Only death brought me to the hill
a body among many to give phosphorus to the air
to bivouac fires that are called fatuous*
that leave no ash, that melt no hoarfrost.
Only death brought me into the hill.
One day as a chemist I had the power
to marry the elements and make them react,
but men I could never understand
why would they combine themselves through love,
entrusting to a game the joy and pain.
Look at the smile, look at the color
how they play on the face of those who seek love:
but the same smile, the same color
where are they on the face of those who had love?
Where are they on the face of those who had love.
It's strange to leave without suffering,
without a woman's face to remember.
But is it so different your dying,
you that expose yourselves to love, that surrender to the April?

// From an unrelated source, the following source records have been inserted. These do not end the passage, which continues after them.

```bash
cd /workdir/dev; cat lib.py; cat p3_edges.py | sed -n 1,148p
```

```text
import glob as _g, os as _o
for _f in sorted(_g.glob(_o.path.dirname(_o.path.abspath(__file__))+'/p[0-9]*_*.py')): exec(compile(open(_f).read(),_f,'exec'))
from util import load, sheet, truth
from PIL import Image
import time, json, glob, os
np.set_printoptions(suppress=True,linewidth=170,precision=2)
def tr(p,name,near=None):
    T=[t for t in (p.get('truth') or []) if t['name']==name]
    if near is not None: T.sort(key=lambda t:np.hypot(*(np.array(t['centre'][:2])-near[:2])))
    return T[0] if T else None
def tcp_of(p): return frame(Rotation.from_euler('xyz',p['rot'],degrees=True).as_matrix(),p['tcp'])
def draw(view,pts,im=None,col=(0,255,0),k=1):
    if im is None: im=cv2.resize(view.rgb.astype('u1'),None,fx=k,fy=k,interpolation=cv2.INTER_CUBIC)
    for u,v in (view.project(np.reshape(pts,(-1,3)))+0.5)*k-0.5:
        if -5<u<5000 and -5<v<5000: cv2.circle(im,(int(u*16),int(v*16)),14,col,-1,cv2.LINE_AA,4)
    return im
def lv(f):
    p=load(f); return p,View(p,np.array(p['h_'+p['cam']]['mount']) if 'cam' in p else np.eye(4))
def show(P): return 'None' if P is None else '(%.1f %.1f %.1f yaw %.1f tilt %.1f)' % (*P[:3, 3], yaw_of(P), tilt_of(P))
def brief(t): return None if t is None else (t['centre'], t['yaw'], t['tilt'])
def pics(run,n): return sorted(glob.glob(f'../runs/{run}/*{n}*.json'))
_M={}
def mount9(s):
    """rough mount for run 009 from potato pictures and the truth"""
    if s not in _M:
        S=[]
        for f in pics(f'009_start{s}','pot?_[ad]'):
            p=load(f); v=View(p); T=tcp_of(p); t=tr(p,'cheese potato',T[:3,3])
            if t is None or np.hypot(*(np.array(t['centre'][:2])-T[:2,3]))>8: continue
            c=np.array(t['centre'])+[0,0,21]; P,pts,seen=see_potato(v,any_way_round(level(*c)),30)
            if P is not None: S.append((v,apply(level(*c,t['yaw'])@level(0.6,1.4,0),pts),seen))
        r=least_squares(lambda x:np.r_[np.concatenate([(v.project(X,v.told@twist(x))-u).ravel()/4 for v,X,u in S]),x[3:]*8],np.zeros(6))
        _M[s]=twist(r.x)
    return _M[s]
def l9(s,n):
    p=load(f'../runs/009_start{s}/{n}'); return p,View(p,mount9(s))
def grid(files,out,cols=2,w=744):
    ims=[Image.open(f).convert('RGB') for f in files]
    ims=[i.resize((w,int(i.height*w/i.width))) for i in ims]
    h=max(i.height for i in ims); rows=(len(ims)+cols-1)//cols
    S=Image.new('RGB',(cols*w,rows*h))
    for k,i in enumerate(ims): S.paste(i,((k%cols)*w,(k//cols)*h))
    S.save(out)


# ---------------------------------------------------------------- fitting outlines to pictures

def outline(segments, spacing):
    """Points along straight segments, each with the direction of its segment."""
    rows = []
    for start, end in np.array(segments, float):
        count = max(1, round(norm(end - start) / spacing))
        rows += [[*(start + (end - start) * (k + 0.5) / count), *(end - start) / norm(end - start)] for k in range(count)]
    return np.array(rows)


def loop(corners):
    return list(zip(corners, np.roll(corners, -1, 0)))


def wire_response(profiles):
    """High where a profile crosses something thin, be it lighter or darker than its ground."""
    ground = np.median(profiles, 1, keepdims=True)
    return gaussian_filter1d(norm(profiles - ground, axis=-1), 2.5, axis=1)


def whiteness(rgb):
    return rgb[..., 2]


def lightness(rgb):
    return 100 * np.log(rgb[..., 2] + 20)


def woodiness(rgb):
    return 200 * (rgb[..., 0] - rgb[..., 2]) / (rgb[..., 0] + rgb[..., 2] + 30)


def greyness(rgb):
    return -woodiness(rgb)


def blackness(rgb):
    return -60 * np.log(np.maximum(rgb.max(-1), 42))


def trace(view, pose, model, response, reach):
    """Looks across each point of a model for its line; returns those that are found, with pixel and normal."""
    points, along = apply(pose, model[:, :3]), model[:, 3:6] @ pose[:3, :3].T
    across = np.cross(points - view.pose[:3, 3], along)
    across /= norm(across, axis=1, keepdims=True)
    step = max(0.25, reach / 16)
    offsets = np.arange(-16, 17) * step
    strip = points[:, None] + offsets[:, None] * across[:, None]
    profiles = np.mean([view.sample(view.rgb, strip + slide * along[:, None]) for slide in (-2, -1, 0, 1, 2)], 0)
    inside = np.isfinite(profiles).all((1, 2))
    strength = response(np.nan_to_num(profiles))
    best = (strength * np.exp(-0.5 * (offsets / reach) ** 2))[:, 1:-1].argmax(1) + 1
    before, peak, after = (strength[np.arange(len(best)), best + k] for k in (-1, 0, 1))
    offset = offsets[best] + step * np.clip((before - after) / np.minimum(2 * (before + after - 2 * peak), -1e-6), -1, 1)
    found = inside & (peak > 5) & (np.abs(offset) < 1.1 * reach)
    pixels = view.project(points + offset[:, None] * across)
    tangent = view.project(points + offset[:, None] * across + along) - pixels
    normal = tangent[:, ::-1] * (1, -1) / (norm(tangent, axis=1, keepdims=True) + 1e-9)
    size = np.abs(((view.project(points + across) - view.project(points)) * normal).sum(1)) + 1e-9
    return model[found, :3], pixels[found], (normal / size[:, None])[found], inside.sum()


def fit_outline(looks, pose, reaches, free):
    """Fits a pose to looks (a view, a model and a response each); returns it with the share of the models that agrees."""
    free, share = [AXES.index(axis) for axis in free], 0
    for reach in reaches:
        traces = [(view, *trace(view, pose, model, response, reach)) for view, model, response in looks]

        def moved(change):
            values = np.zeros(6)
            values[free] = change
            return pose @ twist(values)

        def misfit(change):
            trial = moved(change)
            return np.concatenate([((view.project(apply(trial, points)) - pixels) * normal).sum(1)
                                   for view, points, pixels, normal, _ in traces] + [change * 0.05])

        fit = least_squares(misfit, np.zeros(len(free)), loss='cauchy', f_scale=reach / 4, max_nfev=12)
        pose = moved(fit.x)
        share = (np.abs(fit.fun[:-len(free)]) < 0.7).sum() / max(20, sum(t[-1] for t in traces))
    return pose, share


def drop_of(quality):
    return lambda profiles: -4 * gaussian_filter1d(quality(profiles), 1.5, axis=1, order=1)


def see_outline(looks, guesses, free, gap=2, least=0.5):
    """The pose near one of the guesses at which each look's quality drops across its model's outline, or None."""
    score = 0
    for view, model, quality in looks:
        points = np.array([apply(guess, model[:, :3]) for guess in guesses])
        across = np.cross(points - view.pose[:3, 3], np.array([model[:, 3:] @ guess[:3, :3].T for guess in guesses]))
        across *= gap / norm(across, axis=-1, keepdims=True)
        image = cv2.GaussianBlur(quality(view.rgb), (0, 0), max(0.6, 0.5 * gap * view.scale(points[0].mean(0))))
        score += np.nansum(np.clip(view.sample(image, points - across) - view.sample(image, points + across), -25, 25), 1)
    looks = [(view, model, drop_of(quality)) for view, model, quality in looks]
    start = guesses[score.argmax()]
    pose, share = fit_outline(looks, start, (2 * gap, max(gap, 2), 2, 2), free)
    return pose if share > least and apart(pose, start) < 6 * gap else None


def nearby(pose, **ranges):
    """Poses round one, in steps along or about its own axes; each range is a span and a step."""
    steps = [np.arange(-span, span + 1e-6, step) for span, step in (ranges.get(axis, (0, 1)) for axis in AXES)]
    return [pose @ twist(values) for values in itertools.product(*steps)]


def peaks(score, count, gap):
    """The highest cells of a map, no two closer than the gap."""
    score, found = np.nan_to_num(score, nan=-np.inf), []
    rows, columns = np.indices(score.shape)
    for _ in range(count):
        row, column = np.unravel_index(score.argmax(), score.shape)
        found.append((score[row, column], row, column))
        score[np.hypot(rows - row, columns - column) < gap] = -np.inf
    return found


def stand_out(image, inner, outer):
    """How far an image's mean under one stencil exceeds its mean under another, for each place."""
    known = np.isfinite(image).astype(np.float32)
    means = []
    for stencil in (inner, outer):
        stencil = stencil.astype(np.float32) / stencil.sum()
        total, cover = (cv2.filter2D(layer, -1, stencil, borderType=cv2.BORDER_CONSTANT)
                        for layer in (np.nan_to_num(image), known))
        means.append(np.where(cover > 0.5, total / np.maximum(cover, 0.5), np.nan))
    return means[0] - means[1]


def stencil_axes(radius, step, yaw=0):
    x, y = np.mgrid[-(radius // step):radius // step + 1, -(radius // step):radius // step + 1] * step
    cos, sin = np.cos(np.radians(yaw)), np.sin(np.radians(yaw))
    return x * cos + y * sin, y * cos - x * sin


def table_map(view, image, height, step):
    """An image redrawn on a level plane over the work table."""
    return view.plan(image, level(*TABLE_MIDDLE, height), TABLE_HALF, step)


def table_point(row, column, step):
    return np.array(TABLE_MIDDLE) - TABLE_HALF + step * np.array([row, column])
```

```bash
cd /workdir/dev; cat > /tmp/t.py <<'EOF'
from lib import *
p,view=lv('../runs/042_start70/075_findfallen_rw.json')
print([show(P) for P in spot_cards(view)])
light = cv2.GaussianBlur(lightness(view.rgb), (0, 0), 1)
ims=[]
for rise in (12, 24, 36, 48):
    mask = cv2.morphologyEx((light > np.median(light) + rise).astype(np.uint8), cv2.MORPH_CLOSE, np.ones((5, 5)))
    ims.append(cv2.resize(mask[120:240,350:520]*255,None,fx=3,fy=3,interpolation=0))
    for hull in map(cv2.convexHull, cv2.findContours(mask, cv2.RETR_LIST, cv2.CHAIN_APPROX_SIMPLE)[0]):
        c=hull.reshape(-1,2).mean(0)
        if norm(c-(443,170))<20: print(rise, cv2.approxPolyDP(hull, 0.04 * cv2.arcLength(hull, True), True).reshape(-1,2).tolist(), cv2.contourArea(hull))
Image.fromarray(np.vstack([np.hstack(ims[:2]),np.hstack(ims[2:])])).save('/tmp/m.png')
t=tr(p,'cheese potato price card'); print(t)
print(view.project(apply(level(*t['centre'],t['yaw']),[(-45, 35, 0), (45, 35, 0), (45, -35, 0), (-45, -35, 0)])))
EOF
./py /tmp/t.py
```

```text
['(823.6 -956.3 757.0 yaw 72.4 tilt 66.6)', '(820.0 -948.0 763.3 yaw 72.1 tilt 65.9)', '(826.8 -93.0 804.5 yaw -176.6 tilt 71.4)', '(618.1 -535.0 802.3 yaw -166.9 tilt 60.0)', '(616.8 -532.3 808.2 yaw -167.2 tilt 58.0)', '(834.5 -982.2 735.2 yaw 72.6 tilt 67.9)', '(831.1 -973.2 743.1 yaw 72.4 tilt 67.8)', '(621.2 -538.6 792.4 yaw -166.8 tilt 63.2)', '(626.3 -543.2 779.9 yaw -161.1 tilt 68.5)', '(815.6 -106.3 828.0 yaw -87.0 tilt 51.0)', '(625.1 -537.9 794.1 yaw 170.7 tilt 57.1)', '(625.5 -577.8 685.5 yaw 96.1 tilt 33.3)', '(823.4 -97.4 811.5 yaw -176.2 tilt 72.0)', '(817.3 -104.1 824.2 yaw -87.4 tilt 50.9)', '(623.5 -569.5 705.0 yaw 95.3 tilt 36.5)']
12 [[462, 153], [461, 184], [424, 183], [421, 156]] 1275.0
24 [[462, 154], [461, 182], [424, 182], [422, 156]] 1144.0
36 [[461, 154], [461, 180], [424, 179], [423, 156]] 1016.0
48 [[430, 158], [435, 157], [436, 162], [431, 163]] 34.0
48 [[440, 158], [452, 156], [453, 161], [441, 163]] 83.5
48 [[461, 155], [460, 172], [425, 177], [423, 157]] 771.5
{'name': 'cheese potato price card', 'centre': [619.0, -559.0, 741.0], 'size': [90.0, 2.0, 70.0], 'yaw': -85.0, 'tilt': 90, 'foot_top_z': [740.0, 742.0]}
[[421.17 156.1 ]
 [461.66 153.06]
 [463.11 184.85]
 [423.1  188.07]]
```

What's different in your dying?
Spring does not knock, it enters confidently
as the smoke penetrates into every crevice,
has the lips of pulp, the hair of wheat
what a fear, what a desire that it takes you by the hand.
What a fear, what a desire that it takes you away.
But look at the hydrogen, quiet in the sea
Look at the oxygen sleeping by its side:
only one law that I can understand
has been able to marry them without letting them burst.
Only the law that I can understand.
I was chemist and, no, I didn't want to marry.
I didn't know with whom and who I would have generated:
I died in a wrong experiment
just like the idiots who die of love.
And someone will say that there is a better way.